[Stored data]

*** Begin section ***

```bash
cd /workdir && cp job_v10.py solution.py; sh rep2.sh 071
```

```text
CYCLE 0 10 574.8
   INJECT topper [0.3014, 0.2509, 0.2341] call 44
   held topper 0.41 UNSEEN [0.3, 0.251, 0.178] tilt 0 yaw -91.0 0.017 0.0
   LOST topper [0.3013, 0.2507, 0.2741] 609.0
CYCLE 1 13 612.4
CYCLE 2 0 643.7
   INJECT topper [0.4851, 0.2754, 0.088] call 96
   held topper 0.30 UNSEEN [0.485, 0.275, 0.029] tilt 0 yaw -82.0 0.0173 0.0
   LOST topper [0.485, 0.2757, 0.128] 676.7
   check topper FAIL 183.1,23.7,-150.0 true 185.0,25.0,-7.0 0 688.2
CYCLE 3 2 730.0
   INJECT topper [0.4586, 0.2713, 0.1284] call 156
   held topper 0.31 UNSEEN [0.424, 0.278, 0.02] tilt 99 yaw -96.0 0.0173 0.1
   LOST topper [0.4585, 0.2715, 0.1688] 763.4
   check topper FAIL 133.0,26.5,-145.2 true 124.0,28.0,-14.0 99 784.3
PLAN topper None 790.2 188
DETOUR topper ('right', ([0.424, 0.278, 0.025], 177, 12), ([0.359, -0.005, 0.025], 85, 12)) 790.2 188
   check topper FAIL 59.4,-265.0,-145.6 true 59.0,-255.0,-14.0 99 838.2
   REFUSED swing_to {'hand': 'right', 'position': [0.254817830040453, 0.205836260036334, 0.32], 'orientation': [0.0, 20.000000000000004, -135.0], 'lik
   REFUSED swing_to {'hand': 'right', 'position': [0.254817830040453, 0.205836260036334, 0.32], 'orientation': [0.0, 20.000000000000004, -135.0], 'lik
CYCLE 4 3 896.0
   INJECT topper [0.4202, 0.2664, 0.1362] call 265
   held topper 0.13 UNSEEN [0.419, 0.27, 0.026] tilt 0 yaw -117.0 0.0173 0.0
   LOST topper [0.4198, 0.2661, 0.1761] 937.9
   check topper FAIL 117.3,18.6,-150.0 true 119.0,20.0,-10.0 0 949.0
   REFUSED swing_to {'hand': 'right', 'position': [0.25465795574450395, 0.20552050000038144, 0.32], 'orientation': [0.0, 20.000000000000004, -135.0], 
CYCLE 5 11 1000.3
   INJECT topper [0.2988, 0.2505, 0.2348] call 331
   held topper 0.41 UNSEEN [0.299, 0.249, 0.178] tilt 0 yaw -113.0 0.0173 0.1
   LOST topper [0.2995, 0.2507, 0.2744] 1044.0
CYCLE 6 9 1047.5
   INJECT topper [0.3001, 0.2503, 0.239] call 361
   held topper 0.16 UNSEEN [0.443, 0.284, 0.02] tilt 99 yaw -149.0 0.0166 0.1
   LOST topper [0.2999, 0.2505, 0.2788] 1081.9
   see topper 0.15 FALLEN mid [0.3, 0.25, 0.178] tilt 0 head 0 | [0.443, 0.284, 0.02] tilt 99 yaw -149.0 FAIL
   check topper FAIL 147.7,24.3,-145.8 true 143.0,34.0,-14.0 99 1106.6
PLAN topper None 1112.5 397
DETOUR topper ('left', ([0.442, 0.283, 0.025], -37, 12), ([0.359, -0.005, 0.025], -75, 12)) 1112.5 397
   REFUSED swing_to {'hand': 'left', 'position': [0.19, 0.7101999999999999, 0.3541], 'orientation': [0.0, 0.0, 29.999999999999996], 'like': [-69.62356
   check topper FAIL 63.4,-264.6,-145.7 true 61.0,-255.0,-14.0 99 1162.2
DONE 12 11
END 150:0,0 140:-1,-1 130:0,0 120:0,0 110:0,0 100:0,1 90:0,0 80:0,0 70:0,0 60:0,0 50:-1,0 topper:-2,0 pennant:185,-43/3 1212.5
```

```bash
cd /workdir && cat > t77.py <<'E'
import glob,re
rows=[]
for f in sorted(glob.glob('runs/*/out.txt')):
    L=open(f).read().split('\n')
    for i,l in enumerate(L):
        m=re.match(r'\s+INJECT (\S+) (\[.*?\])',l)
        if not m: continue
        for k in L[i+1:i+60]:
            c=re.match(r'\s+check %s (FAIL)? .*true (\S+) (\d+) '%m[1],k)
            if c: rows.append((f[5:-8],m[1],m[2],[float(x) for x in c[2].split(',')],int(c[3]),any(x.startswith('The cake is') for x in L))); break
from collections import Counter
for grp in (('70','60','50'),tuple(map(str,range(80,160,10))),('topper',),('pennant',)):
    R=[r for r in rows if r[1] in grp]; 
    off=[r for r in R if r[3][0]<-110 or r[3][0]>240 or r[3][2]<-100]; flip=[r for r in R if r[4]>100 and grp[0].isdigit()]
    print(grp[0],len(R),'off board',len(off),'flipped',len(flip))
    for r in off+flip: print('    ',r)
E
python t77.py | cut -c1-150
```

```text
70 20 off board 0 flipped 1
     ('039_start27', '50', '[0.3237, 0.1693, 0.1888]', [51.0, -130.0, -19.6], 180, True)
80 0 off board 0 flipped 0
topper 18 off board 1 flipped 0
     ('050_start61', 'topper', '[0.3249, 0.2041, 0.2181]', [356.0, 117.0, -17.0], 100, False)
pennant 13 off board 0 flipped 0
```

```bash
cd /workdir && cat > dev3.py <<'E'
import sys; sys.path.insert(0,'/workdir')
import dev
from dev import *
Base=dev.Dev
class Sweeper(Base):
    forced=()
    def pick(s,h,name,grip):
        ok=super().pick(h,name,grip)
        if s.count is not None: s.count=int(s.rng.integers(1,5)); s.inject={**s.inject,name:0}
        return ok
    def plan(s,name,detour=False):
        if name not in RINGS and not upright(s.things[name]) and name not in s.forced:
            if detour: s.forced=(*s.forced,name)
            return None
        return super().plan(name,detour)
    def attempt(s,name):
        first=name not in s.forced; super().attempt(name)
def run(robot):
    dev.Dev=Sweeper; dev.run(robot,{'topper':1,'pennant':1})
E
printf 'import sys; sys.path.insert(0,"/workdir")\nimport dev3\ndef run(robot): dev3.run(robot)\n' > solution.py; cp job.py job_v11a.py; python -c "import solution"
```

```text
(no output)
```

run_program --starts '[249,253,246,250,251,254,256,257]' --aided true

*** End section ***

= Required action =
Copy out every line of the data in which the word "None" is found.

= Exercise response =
PLAN topper None 790.2 188
PLAN topper None 1112.5 397
        if s.count is not None: s.count=int(s.rng.integers(1,5)); s.inject={**s.inject,name:0}
            return None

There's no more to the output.